Past events with invited speakers

2024

DOUBLE SEMINAR - Tim Mitchison and Carsten Janke

Tim Mitchison is from Harvard Medical School. In 1984, he discovered that microtubules are dynamic and thus established microtubule research field as we know it today.  


Carsten Janke, from Institut Curie, is one of the leading scientists in the field, describing how microtubule systems are regulated by the tubulin code.

 

Abstract: Diversifying cytoskeletal functions with the tubulin code


Microtubules are highly versatile cytoskeletal fibres that fulfil essential functions in every eukaryotic cell. Despite this functional diversity, microtubules and their basic building blocks - the tubulin proteins - are highly conserved throughout evolution. One of the key questions in biology is thus how microtubules can adapt to different functions. I will present how a mechanism called the Tubulin Code contributes to the functional diversification of the microtubule cytoskeleton. 


Tubulin is expressed from different genes (isotypes) and abundantly posttranslationally modified. While this molecular diversity does in most cases only subtly change the behaviour of the microtubule cytoskeleton at the molecular level, it appears that it has strong impacts at the organism and lifetime scale. 


Our lab uses mouse models in which single or multiple tubulin-modifying enzymes are knocked out to determine their physiological functions.
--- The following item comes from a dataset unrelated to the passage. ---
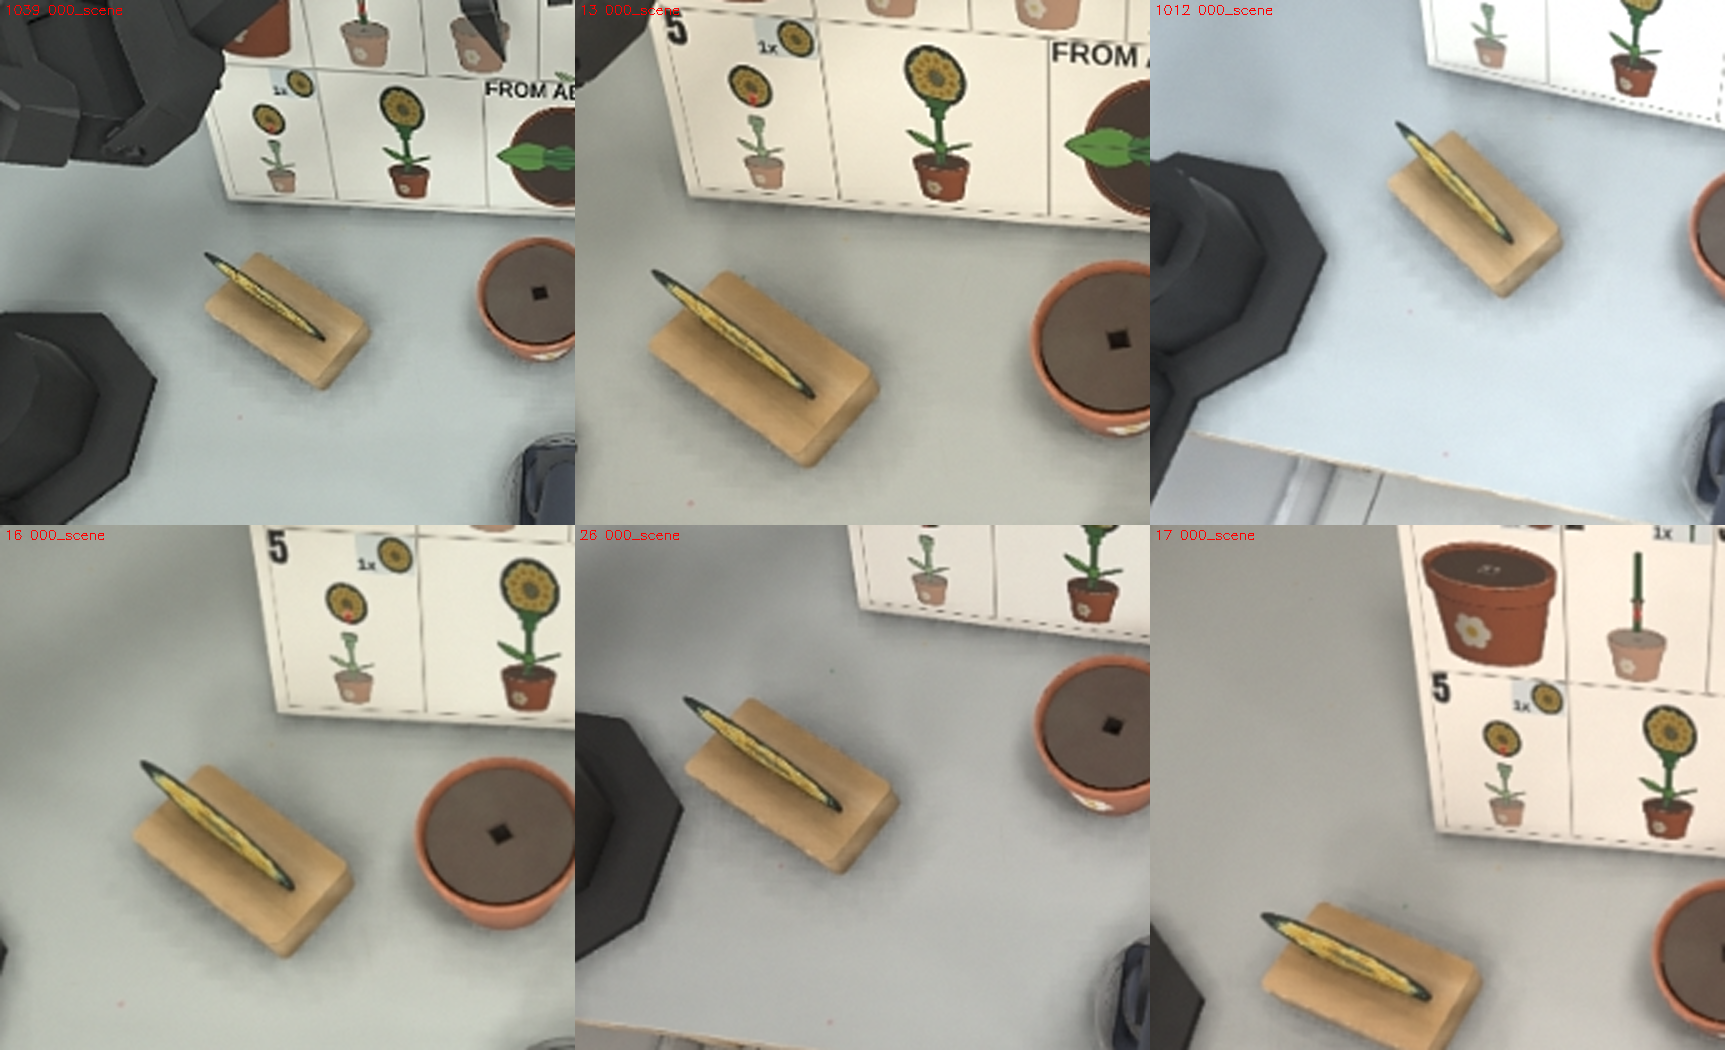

We demonstrated that alterations in the tubulin modification glutamylation causes neurodegeneration with defects in axonal cargo transport. Changes in glutamylation can also lead to male infertility and retina degeneration. When we abolished another modification, glycylation, we observed male subfertility in mice with sperm swimming along abnormal trajectories. These finding strongly underpin the role of the tubulin code for organism homeostasis. Our current focus is to determine the molecular mechanisms underlying those physiological functions, which we do in a combination of in-vitro reconstitution and cell-biology experiments.

Mechanisms of cytoskeleton symmetry breaking during asymmetric cell division - Emmanuel Derivery

Polarized cells rely on a polarized cytoskeleton for polarized trafficking, oriented migration and spindle orientation. For instance, during asymmetric cell division, the anaphase midzone becomes asymmetric, with more microtubules on one side than the other, which polarizes the segregation of signalling endosomes containing cell-fate determinants to only one daughter cell, thus contributing to cell fate determination.  Here, I will discuss ongoing work from my lab to unravel the molecular mechanisms of anaphase midzone symmetry breaking, combining in vitro reconstitution of cytoskeleton dynamics, genetic screens in flies, and a synthetic biology approach aiming at reconstituting artificial polarity in unpolarised cells. Specifically, we found that central spindle asymmetry is conserved from flies to mammals and arises downstream of cortical phosphorylation by the aPKC subunit of the Par complex via Elongator, Kinesin13 and CAMSAP/Patronin. 

2023

Reverse engineering of dynamic microtubule architectures from purified components - Thomas Surrey

During cell division, the mitotic spindles self-assembles which requires the activities of microtubule nucleators, antagonistic molecular motors and regulators of microtubule dynamics. The design principles of such self-organized cytoskeletal architectures are however still not understood. To develop a mechanistic understanding of cytoskeletal self-organization based on basic biophysical and biochemical principles, we reverse-engineer dynamic sub-architectures of the human microtubule cytoskeleton. Using in vitro experiments with purified proteins and computer simulations, we explore the possible morphological organisations accessible with plus or minus-end directed mitotic motors, microtubule nucleators and depolymerases. Our results provide new insight into the morphogenetic potential mitotic cytoskeletal subsystems, helping to understand the molecular design principles of mitotic microtubule architectures.